Zuallererst würde ich den BR mal vernünftig fragen, was man sich dabei gedacht hat und wieso man nicht (wie die anderen Gremien) eine Abstimmung durchgeführt hat.

D
DummerHund

13.11.2024 um 19:48 Uhr

Was mich ein wenig irritiert ist folgender Satz "Der Zentrale ist es egal ob wir auf oder zu haben" Ist der AG überhaupt an den BR heran getreten mit dem Wusch den Betrieb für die Zeit dicht zu machen, oder hat der BR eigenständig gehandelt?

T
Tutinmaus

13.11.2024 um 20:03 Uhr

Die Frage habe ich mir auch gestellt. Leider halten da alle still. Ich gehe stark davon aus, dass der Betriebsrat von sich aus die Sache angestoßen hat. Mit einem Mitglied des Betriebsrates habe ich gesprochen. Da kam eine Begründung, wo ich nur dachte um Gottes willen. Es wurde wörtlich gesagt "du glaubst doch nicht, dass die, die dann da sind wirklich arbeiten. Da bin ich dann laut geworden. Ergo es wird unterstellt, dass die Mitarbeiter an den Tagen nicht arbeiten würden. Zusätzlich kam noch die Aussage, auf einer hysterischen Weise, die nächsten Jahre werde ich genauso dafür stimmen, dass zwischen Weihnachten und Neujahr zugemacht wird. Unglaublich. Bei uns ist es eher so, dass sich der Betriebsrat weniger für die Mitarbeiter Einsatz als für die Geschäftsführung. Teilweise denken die nur an sich.

K
Kehler

14.11.2024 um 08:26 Uhr

"Bei uns ist es eher so, dass sich der Betriebsrat weniger für die Mitarbeiter Einsatz als für die Geschäftsführung. Teilweise denken die nur an sich. "

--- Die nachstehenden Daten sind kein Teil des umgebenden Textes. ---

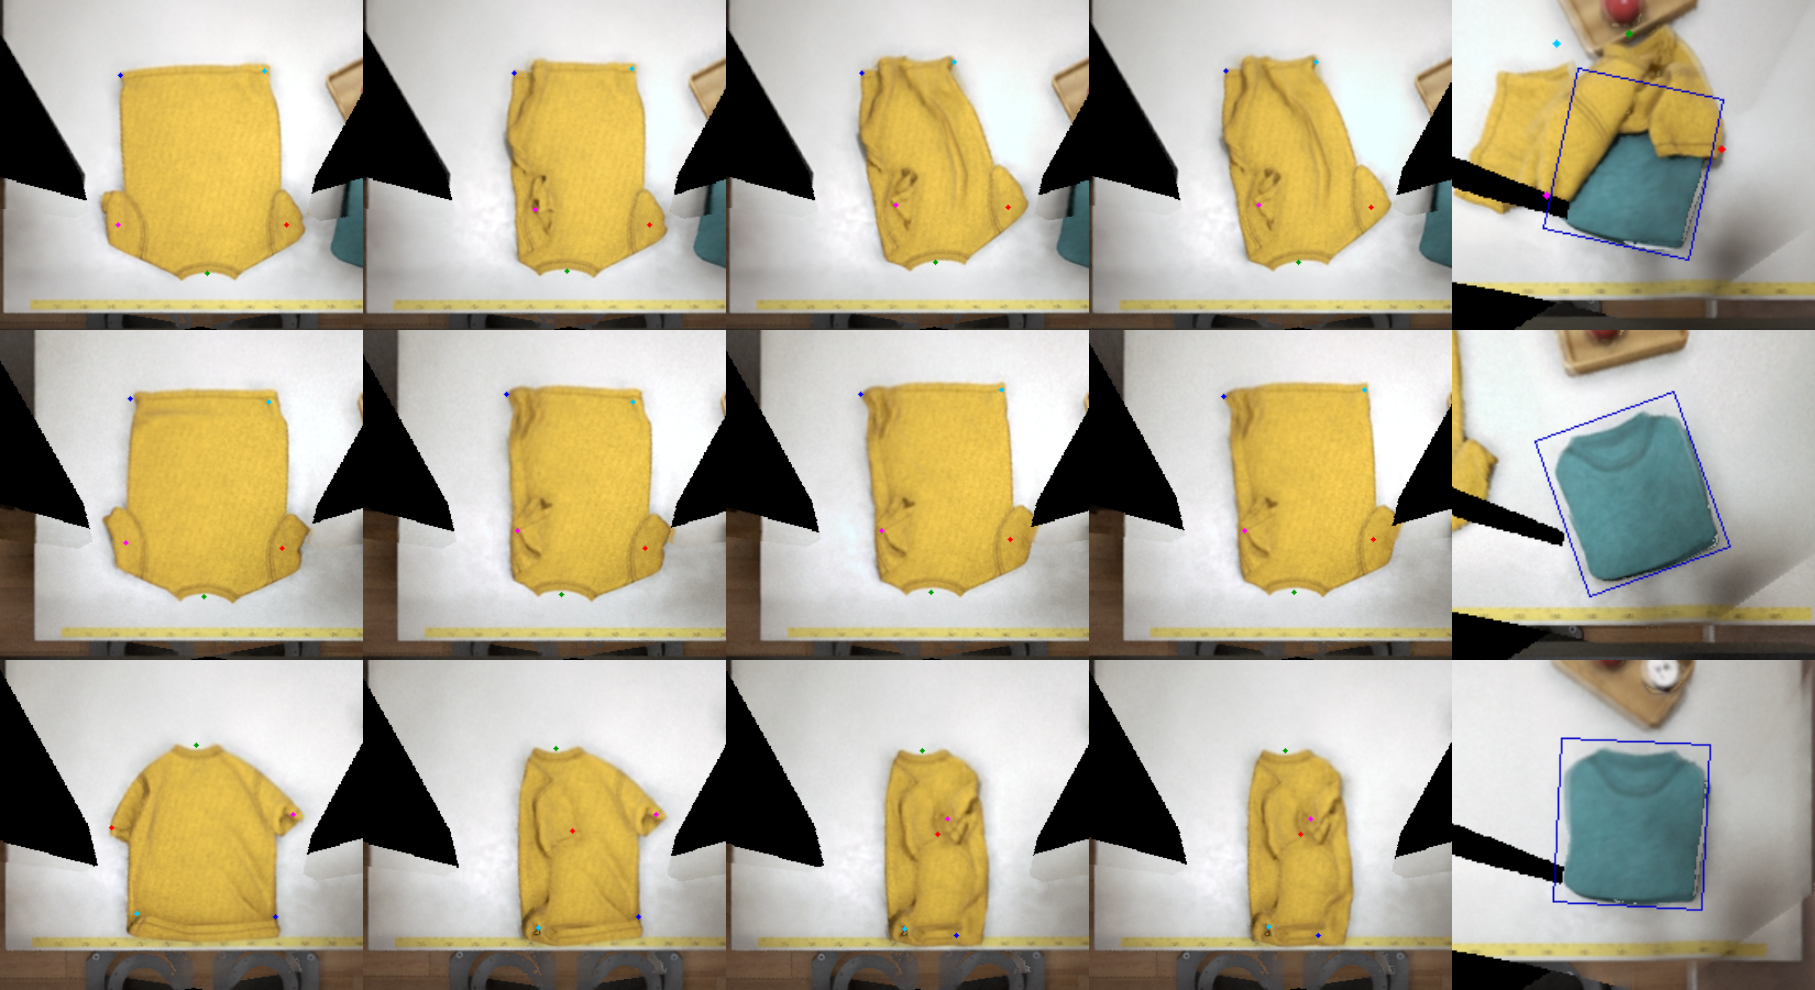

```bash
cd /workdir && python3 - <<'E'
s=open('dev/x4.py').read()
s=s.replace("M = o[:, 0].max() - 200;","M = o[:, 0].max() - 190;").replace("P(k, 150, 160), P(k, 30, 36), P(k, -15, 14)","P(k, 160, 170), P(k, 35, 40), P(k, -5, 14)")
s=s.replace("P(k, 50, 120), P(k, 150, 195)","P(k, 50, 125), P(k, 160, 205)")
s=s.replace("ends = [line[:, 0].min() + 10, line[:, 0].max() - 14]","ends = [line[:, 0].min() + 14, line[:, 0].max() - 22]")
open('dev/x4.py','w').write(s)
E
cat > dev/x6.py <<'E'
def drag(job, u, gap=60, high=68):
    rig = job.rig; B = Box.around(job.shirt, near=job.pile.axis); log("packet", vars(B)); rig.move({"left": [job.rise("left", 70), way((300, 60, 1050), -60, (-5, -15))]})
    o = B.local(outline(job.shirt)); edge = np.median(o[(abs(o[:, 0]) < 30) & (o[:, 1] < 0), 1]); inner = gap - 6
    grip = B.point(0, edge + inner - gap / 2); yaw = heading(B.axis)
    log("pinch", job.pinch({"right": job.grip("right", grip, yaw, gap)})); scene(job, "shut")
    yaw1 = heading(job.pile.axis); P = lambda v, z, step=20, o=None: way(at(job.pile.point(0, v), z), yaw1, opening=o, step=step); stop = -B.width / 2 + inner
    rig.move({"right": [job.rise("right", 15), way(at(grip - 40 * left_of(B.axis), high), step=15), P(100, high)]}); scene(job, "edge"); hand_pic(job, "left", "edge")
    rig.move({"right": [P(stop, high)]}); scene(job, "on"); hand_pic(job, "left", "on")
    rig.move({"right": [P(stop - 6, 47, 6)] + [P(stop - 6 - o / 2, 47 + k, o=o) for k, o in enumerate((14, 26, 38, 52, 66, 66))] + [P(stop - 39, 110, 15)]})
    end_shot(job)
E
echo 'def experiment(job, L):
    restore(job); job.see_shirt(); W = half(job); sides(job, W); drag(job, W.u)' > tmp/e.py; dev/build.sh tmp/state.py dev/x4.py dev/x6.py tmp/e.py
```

Dann müsst ihr bei der nächsten Wahl andere Personen wählen.

Aber in dem von dir vorgestelltem Fall, hat der BR nichts falsches getan, außer, dass der BR das ganze eventuell angestoßen hat.

NB
nicht brauchen

14.11.2024 um 08:56 Uhr

Eine Betriebsruhe sollte 6 Monate davor angekündigt werden.

Ansonsten kannst du den BR mit den gewählten Politikern vergleichen. Die machen auch was sie wollen und fragen meistens nicht rum. Wenn du (und auch viele andere) da nicht einverstanden bist muss man bei der nächsten Wahl andere Leute (Parteien) wählen.

R
rtjum

15.11.2024 um 14:52 Uhr

Hat bei euch denn jeder Betrieb einen eigenen Betriebsrat oder habt ihr einen gemeinsamen?

T
Tutinmaus

15.11.2024 um 16:23 Uhr

Jeder Außenstelle hat seinen eigenen Betriebsrat.